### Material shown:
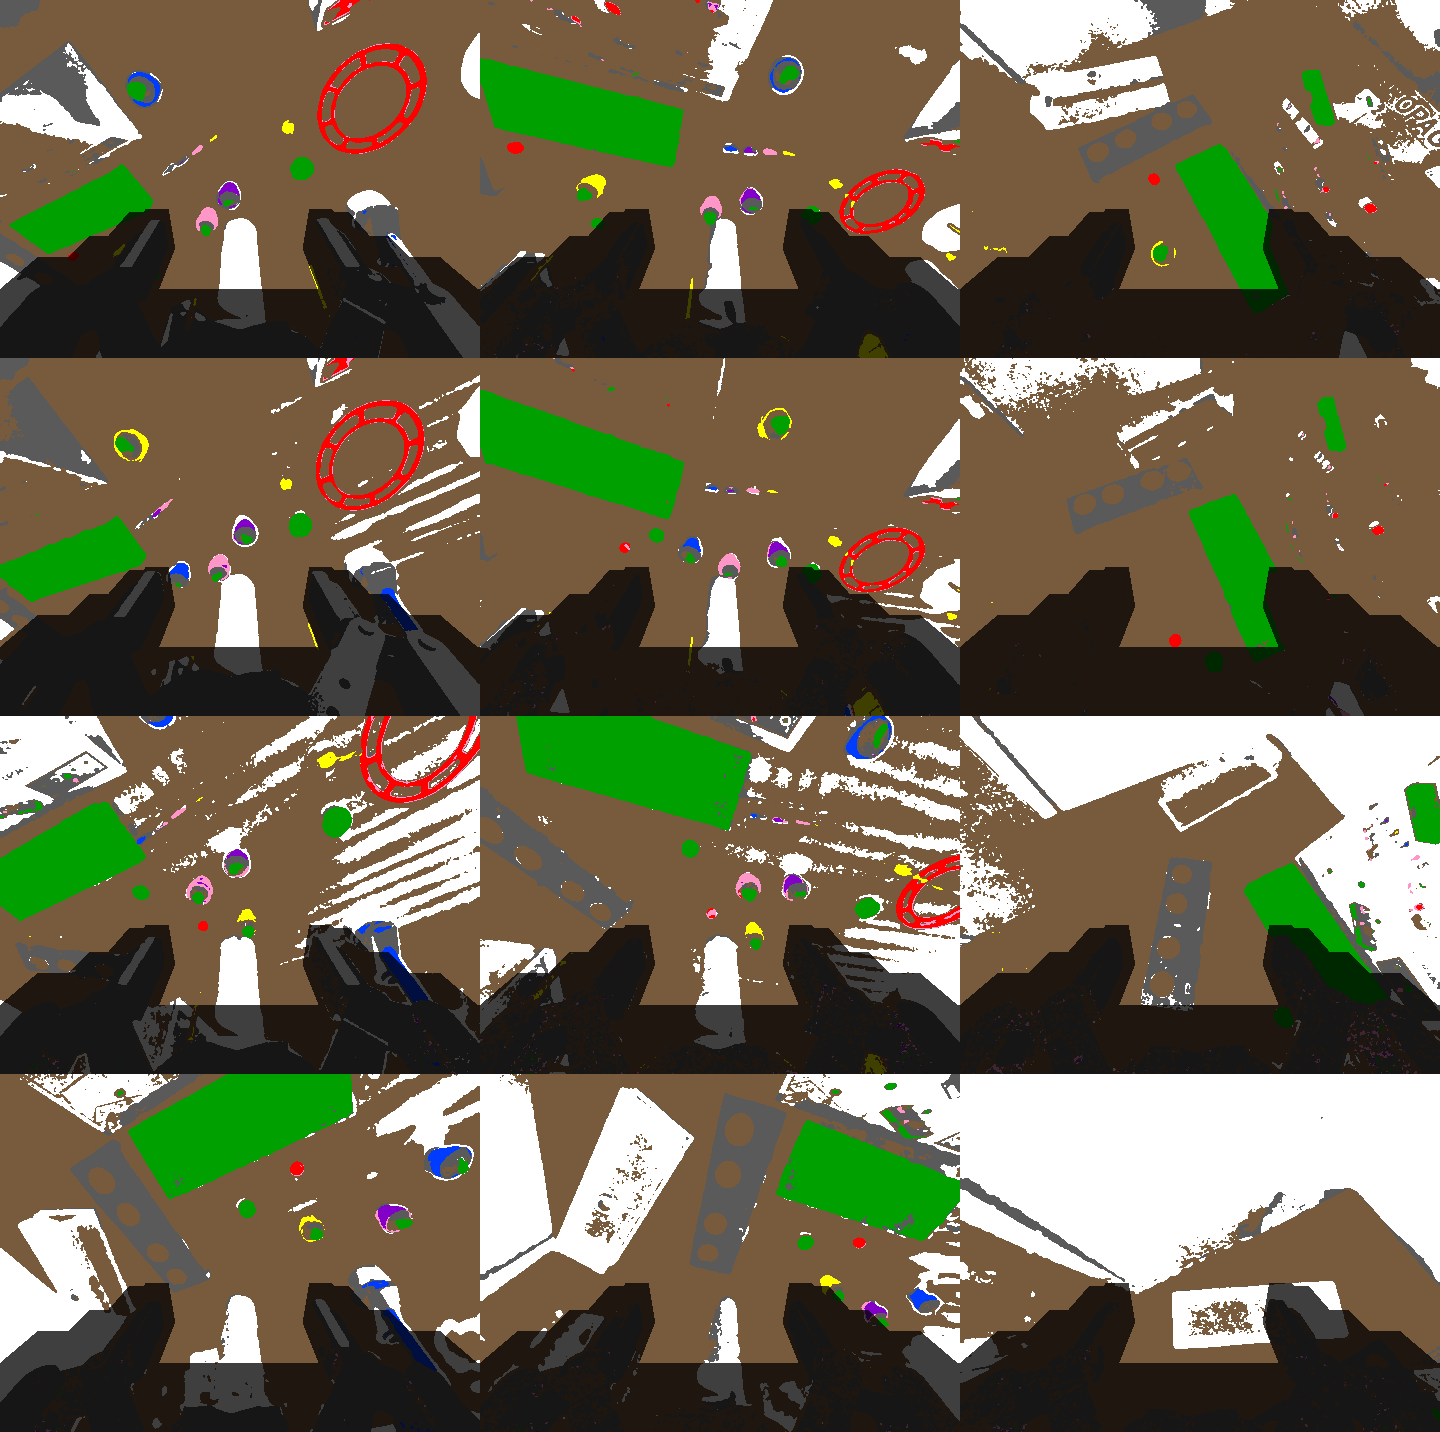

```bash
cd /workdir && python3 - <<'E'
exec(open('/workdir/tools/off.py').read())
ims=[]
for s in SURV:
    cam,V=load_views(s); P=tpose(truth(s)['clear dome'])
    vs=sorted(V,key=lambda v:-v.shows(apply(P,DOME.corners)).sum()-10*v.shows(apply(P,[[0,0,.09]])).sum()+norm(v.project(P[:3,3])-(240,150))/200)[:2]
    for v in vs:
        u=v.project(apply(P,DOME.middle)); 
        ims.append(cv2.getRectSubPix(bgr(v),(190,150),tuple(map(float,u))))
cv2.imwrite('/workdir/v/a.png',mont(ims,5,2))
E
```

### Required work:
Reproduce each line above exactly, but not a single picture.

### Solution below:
```bash
cd /workdir && python3 - <<'E'
exec(open('/workdir/tools/off.py').read())
ims=[]
for s in SURV:
    cam,V=load_views(s); P=tpose(truth(s)['clear dome'])
    vs=sorted(V,key=lambda v:-v.shows(apply(P,DOME.corners)).sum()-10*v.shows(apply(P,[[0,0,.09]])).sum()+norm(v.project(P[:3,3])-(240,150))/200)[:2]
    for v in vs:
        u=v.project(apply(P,DOME.middle)); 
        ims.append(cv2.getRectSubPix(bgr(v),(190,150),tuple(map(float,u))))
cv2.imwrite('/workdir/v/a.png',mont(ims,5,2))
E
```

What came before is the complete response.